Quando un rumore secco, di qualcosa che – irrimediabilmente – si stacca da qualcos’altro, le colpisce come una fucilata in fronte.
«Oh Signur! – esclama Pierina facendosi immediatamente il segno della croce – cosa è stato?»
Non si riesce a capire cos’è accaduto. L’organo è sempre entrato e uscito, spingendo un po’ di qua e un po’ di là e non hanno mai avuto grossi problemi. Stasera proprio non c’è verso.
«Uomini!! – tuona Teresa – venite a vedere, cosa è successo? Perché non riusciamo a prendere l’organo?»
Dall’ensemble dei bassi una risata, quasi un ghigno, sale e si diffonde per la Chiesa.
Eugenio impietosito varca la soglia della Sacrestia e non gli sfugge la voragine che si è creata nel muro. Le pie donne, tirando l’organo con tutte le loro forze, hanno divelto la presa.

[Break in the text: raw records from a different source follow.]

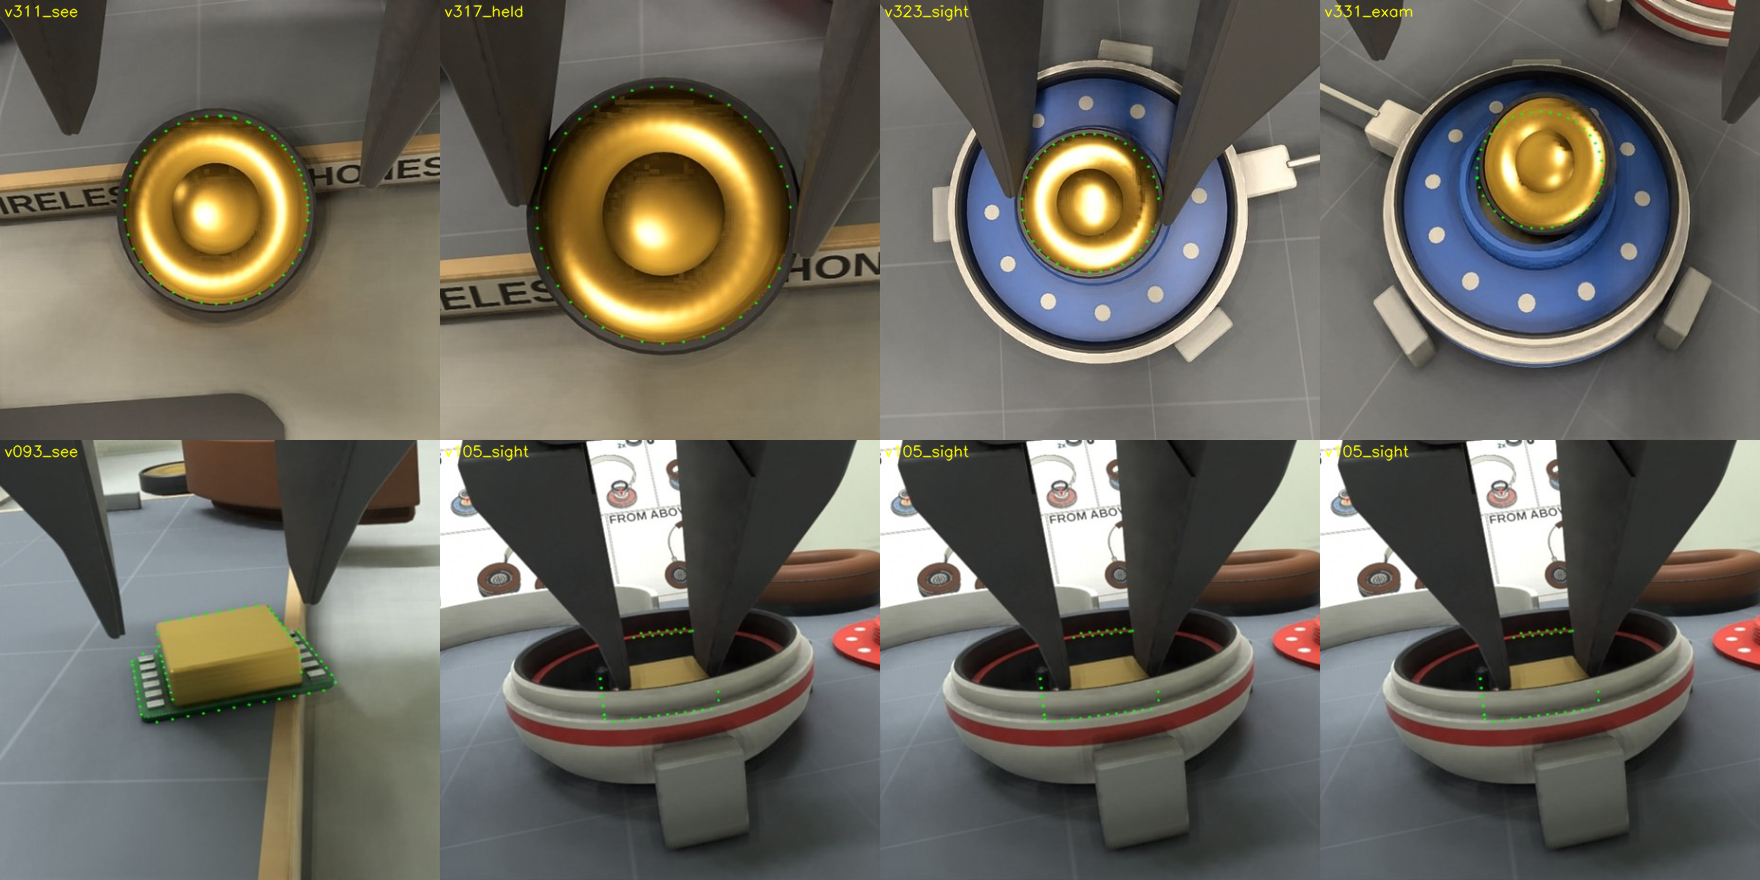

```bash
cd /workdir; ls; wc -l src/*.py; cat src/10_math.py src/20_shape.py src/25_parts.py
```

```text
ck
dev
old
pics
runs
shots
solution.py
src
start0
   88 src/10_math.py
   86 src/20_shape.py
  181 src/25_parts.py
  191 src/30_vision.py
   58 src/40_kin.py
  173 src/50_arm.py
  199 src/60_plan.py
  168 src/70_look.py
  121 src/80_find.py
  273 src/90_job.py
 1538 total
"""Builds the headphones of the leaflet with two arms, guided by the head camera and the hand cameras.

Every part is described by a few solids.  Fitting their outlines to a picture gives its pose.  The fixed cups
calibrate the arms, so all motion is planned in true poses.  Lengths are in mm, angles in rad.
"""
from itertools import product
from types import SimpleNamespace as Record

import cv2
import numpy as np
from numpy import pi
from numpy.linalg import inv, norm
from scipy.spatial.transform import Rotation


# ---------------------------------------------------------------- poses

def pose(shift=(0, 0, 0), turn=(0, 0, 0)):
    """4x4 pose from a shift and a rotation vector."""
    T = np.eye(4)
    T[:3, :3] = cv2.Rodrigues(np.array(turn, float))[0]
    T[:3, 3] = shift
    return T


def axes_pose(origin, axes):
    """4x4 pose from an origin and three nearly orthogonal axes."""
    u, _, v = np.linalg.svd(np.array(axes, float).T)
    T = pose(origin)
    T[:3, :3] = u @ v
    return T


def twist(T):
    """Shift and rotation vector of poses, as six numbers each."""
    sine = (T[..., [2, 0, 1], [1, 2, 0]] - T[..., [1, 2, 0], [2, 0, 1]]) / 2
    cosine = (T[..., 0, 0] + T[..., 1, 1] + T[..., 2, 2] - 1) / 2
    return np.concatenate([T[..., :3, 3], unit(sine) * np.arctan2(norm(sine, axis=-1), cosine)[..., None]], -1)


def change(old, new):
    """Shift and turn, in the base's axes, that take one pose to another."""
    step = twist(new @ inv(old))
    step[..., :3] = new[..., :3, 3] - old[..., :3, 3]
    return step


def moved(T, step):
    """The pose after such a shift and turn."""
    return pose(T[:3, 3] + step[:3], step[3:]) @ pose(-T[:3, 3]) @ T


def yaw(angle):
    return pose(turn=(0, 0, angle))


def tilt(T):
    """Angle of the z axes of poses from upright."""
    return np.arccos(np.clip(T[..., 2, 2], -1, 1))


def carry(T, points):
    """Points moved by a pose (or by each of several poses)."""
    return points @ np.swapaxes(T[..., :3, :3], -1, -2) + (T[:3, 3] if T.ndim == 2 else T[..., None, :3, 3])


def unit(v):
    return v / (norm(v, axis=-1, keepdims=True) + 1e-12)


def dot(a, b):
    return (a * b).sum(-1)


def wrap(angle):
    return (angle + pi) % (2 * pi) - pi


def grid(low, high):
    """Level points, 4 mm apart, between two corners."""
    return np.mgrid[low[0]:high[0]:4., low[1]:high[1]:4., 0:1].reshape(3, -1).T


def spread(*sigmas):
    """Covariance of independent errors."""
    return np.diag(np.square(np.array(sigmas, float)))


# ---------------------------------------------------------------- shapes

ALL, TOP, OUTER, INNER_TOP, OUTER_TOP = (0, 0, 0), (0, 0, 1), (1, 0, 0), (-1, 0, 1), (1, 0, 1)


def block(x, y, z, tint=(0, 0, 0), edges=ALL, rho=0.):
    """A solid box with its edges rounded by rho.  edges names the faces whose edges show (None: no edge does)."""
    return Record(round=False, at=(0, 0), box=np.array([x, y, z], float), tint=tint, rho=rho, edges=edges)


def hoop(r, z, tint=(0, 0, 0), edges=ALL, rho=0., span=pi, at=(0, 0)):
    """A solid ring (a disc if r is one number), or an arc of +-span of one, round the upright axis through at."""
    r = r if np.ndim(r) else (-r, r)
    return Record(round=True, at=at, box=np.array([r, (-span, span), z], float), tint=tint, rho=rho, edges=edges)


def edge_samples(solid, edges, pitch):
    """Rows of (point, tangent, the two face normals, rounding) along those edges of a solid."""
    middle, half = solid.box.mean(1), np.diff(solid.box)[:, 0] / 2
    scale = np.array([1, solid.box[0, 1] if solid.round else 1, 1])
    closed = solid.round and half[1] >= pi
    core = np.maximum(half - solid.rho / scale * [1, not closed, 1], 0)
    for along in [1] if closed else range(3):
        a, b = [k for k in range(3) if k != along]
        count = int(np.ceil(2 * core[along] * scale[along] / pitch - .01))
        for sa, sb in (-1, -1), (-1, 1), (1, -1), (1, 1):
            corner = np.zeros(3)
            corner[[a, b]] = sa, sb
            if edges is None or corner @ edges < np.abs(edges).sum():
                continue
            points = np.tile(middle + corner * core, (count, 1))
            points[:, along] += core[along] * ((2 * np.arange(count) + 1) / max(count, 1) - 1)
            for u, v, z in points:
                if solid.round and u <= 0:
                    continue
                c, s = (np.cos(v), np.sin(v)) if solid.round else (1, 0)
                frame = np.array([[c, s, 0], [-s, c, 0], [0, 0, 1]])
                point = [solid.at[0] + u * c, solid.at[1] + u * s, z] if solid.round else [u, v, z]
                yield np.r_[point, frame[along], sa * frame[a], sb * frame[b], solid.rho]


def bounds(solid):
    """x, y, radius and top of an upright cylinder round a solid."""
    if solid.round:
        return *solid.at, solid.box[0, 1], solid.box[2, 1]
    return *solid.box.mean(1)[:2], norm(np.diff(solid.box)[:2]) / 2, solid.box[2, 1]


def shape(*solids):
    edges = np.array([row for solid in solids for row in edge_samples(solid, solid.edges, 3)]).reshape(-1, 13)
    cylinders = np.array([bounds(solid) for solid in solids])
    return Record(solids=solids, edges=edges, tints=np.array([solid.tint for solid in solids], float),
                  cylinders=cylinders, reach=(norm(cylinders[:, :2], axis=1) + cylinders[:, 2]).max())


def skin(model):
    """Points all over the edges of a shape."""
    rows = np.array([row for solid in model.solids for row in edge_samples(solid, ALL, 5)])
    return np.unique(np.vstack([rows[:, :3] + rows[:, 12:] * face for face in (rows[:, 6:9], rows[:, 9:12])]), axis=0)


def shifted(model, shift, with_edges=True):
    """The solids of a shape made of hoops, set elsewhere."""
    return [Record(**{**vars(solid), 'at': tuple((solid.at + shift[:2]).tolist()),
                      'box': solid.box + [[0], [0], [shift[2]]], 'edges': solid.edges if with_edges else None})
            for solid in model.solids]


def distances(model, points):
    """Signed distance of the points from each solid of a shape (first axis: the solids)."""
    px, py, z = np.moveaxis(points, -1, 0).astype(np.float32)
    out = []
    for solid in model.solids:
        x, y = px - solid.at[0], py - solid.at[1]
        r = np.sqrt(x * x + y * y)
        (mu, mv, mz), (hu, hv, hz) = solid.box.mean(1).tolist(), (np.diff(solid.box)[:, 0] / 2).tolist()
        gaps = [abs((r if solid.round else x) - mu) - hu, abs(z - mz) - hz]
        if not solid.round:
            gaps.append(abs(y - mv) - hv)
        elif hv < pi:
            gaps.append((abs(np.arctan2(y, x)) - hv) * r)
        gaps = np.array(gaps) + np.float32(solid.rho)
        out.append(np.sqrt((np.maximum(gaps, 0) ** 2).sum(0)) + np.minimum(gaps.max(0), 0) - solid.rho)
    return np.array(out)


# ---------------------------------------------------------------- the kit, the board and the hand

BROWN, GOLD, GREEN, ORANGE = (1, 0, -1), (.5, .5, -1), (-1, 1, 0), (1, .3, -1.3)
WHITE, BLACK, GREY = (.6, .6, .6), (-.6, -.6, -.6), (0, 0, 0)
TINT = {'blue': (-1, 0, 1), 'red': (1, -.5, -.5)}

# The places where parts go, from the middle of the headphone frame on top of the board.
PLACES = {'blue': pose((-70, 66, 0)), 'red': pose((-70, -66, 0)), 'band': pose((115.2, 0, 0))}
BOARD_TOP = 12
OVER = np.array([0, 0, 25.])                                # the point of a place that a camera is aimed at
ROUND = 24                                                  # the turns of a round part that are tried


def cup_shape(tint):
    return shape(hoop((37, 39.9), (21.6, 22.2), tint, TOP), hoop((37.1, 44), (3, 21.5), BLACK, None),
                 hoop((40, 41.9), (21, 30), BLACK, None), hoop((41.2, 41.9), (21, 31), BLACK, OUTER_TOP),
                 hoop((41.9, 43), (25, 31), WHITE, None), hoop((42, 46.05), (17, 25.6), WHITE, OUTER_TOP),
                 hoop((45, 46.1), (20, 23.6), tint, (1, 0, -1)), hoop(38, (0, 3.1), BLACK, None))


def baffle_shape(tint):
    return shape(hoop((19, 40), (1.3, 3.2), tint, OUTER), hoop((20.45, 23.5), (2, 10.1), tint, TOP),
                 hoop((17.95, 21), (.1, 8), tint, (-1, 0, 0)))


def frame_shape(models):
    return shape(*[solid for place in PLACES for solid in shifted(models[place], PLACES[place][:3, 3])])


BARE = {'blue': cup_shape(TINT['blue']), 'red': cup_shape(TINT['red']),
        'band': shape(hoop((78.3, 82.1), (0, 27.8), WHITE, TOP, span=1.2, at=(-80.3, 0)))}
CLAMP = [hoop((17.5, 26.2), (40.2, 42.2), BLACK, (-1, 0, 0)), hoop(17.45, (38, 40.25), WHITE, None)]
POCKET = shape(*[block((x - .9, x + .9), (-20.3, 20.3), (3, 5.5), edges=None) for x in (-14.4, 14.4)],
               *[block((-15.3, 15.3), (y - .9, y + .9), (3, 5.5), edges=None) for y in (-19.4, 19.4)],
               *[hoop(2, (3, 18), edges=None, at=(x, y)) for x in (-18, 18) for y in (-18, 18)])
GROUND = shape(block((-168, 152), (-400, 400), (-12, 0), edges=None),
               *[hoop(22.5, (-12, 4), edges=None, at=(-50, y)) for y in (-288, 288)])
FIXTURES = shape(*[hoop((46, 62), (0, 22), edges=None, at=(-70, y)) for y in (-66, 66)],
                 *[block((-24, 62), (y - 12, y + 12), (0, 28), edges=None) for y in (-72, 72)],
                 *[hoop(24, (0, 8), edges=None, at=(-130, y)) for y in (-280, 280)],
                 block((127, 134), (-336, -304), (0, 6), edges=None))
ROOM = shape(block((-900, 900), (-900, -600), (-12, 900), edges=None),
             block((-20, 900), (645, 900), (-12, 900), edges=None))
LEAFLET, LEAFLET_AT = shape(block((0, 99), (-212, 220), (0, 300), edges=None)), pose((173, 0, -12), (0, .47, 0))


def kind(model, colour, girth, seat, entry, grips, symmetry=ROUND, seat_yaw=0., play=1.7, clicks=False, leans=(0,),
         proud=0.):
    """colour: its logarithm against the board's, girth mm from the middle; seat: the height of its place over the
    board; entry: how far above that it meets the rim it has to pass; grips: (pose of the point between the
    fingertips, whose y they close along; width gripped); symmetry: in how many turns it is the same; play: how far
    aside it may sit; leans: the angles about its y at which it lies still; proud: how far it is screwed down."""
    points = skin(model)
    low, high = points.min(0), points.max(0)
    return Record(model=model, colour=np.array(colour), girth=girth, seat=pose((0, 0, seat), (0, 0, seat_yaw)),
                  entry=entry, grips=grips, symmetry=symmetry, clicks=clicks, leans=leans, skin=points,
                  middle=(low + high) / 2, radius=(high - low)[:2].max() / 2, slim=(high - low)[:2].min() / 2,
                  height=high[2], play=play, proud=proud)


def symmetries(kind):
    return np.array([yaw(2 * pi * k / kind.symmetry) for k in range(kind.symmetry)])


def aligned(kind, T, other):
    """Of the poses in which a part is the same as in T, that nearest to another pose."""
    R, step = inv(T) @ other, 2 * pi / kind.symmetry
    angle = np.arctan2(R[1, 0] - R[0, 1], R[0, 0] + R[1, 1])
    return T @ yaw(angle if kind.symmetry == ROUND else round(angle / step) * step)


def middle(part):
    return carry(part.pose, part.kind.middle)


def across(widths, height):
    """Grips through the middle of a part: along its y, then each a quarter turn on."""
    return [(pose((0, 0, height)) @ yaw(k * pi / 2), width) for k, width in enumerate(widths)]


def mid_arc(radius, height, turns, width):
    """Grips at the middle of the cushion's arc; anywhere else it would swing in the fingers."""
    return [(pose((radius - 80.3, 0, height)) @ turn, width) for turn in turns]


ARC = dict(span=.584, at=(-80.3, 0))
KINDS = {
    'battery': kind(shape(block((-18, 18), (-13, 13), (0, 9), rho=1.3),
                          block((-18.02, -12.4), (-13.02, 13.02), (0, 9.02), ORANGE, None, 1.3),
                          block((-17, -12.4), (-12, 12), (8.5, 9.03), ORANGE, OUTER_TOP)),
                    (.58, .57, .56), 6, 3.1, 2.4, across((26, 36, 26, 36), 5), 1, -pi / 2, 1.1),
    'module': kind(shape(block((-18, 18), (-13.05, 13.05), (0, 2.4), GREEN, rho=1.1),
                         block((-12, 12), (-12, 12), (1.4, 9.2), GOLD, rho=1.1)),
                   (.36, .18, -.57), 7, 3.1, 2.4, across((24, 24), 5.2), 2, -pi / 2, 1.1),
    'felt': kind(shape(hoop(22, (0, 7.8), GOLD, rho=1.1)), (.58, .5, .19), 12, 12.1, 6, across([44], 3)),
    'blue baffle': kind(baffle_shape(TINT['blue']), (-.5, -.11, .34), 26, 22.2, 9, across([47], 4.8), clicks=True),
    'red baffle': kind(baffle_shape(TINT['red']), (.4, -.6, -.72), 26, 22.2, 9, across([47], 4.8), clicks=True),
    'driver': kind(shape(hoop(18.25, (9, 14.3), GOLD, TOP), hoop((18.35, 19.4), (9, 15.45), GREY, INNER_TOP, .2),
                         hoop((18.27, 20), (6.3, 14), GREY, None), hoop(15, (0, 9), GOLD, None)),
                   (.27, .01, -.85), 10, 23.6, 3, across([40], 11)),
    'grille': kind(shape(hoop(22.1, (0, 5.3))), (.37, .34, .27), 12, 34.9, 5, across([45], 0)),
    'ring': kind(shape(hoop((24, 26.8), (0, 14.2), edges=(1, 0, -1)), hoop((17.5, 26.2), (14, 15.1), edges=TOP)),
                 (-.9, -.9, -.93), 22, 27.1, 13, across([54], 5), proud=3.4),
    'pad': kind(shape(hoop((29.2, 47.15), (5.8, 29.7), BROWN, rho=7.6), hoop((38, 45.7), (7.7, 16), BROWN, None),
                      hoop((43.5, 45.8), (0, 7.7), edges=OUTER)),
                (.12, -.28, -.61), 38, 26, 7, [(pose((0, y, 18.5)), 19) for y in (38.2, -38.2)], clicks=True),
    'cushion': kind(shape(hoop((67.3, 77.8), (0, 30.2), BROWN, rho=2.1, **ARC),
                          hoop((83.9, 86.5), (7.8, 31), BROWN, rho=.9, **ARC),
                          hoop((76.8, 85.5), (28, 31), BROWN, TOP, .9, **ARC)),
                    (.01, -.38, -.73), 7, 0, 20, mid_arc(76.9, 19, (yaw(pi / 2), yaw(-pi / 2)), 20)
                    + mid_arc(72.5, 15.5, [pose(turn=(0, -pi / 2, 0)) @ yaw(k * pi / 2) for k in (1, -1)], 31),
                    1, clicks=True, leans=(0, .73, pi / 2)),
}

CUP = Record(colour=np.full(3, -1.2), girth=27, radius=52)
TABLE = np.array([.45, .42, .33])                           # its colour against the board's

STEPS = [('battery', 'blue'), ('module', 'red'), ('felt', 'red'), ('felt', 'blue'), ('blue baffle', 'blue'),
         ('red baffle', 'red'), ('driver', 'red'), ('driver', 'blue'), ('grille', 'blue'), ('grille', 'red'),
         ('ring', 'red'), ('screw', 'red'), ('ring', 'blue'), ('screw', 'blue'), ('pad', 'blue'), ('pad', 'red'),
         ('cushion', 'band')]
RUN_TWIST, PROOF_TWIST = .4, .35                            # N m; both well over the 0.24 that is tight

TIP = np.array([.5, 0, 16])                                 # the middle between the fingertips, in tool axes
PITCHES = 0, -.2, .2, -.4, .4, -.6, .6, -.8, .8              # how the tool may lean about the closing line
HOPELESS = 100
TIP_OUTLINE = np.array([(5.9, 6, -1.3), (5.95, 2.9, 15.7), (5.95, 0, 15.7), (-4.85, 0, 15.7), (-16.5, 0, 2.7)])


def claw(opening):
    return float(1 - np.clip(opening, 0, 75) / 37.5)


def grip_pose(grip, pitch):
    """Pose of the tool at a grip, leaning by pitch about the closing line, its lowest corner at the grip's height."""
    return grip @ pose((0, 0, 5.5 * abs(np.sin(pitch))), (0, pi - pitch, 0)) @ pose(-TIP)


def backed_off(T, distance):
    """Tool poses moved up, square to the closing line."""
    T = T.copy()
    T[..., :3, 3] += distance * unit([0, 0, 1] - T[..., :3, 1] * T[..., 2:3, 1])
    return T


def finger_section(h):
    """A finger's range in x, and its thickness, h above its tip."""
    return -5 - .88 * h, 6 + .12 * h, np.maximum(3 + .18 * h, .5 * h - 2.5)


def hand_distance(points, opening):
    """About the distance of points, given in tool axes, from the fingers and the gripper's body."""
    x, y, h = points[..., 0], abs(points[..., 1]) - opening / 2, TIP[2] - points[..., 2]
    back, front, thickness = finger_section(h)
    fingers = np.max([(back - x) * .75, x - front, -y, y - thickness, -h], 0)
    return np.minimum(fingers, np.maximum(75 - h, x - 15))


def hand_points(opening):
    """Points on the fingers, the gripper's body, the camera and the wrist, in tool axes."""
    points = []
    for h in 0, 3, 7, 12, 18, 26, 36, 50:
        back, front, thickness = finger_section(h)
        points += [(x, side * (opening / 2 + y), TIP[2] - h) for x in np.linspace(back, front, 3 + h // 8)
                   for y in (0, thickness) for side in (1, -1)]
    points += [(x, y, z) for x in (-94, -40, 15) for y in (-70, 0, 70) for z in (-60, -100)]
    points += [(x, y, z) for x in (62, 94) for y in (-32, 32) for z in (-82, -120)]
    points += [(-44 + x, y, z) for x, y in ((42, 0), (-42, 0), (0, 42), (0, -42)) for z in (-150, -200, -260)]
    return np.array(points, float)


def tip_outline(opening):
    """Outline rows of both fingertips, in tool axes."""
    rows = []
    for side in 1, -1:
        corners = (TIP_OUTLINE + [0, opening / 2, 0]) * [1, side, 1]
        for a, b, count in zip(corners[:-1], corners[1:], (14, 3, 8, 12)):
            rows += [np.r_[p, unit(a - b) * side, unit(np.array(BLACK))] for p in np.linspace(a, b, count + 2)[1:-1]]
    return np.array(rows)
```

«Ma come – si domanda Teresa – sarà sempre stato lungo uguale (il filo), o no?»
«No, borbotta Pierina – le altre volte era più lungo».
In tutto il trambusto l’unico a non aver messo becco è Paolino l’organista; non è neppure stato chiamato in causa benché sia quello che – di organo – sapeva più di tutti.
«E ma ne manca un pezzo, manca un pezzo di filo» sussurra timidamente Paolino.
E già!
Ci vuole la prolunga: la prolunga dell’Armida!